La Tempestad, última obra de Shakespeare, se suele interpretar como una summa de su teatro; en palabras de Jan Kott, “un drama sobre las ilusiones perdidas, sobre la amargura de la sabiduría y la fragilidad y persistencia de la esperanza”. Si convenimos que Shakespeare es una cima literaria inalcanzable, aceptaremos que reescribir una obra llena de tantos matices supone una auténtica temeridad, pero salir más o menos airoso con la propuesta es un logro digno de admiración.
Y es que en 1965 el escritor británico John Fowles publicaba una variante de la obra del bardo inglés titulada El mago, obra que le tuvo atrapado durante más de una década y que incluso llegaría a reescribir para una edición revisada en 1977. Situada entre sus dos trabajos más reconocidos, El coleccionista (1963) y La mujer del teniente francés (1969), esta obra es una propuesta compleja y fascinante que ha cautivado a muchos lectores entre los que me encuentro, aunque para muchos otros es la más irregular de sus novelas porque no alcanza todas sus pretensiones –curioso que a pesar del titánico esfuerzo que supuso para Fowles, nunca se sintió plenamente satisfecho de su logro-.
La historia recoge la aventura iniciática de Nicholas Urfe, un descreído y ególatra personaje que huye del amor de su ex-novia Alison, a quien no ha sido capaz de corresponder, para instalarse como profesor de inglés en una escuela-residencia de la isla griega de Phraxos. En este luminoso espacio, conocerá a un enigmático y adinerado personaje llamado Conchis que vive en una villa casi inaccesible. A partir de este momento se sucederán una serie de juegos y charadas que pondrá en marcha este creador misterioso y que abocarán a Urfe hacia una laberíntica trama de engaños y complicaciones a los que se someterá voluntaria o involuntariamente. Como un gran Dios creador, Conchis organiza un gran metateatro que implica al lector, quien se ve igualmente embaucado y enredado en la trama, al hacerse cómplice de la situación de Urfe –la pretensión inicial de Fowles era titular la obra como The Godgame-. Junto a este hermético personaje, aparecen dos hermanas gemelas de nombres Lily y Rose que simbolizan para Susana Ortega “la faceta espiritual y carnal de Alison, la novia de Nick, una mujer completa que contiene en sí todas las potencialidades del alma, pero cuyo valor este nunca ha sido capaz de apreciar” y que tienen una importancia esencial en el juego simbólico pretendido –la azucena blanca y la rosa roja son símbolos utilizados en la poesía inglesa Romántica y Victoriana para expresar la concepción patriarcal de la mujer como ser dual y contradictorio. El origen de esta simbología se remonta a la leyenda cristiana según la cual el rosal blanco que tenía Eva en el Jardín del Edén se tornó rojo de vergüenza tras cometer ésta el pecado original-.

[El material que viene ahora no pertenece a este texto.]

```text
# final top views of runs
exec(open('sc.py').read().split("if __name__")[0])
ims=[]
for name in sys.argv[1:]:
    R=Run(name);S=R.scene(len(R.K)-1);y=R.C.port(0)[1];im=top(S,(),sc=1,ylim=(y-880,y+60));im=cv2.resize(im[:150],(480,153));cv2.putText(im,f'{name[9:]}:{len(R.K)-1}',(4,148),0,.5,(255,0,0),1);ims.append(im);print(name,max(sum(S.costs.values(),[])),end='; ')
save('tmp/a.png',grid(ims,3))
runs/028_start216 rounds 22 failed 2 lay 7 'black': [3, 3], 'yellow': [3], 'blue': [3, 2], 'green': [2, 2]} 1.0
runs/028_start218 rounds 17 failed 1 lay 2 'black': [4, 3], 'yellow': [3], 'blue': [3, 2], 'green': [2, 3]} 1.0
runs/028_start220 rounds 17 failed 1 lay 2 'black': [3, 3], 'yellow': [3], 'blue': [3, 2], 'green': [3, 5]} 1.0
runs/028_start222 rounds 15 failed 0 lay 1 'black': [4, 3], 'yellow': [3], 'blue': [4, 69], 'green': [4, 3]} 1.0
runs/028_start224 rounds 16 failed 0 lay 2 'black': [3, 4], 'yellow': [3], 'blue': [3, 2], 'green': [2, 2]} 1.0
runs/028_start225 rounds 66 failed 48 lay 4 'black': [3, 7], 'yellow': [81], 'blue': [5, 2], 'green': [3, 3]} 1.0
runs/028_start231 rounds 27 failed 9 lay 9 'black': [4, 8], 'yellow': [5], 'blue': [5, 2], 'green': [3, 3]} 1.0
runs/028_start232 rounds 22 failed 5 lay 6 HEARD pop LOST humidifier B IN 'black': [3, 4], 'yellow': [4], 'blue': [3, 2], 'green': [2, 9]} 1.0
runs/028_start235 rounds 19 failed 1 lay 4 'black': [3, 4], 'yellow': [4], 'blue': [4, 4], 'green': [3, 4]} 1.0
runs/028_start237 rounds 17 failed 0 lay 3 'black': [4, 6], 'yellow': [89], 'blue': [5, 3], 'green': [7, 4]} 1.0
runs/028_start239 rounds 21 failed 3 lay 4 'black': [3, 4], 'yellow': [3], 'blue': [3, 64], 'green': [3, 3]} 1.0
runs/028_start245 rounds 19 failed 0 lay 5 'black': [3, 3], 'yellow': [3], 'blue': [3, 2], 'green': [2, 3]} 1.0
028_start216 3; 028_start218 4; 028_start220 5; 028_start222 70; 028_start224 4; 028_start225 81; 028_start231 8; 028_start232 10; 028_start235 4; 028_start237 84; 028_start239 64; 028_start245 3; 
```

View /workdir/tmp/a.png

En El mago existe un viaje iniciático, pero también es un libro que combina magistralmente la historia, el erotismo o la mitología en un ambiente de misterio y suspense. En ciertos momentos aparece como una reescritura de novela gótica, pero envuelta por un escenario atípico como es la intensa luz y la calma de una isla griega. Este ambiente, que parece en principio poco propicio para el misterio, se convierte en una baza muy acertada de la novela. La confusión tramada por Fowles, con sus giros inesperados o las constantes idas y venidas de las gemelas, evocadoras de esa escisión apuntada anteriormente sobre el esteriotipo patriarcal de la Eva pecadora y la virginal María, consigue confundir al lector tanto como al protagonista hasta que llega a entender la finalidad del Juego Supremo, donde nosotros actuamos como espectadores de una gran función que se cierra con los versos finales que recoge el autor: “Mañana habrá amor para el que nunca ha amado y para el que ama habrá mañana amor”. Pero para aquel que no haya sabido desentrañar el misterio siempre quedan las palabras que en un momento dado le dirige Conchis a Urfe: “El ser humano necesita que haya misterios. Lo que no necesita precisamente es que se resuelvan”.
La aventura incomparable que supone esta lectura es una gran experiencia. El autor teje una tela de araña como el propio mago, como el mismo Próspero, donde el lector acaba naufragando voluntariamente. Mi deseo es seguir dejándome llevar por los misterios de este escritor.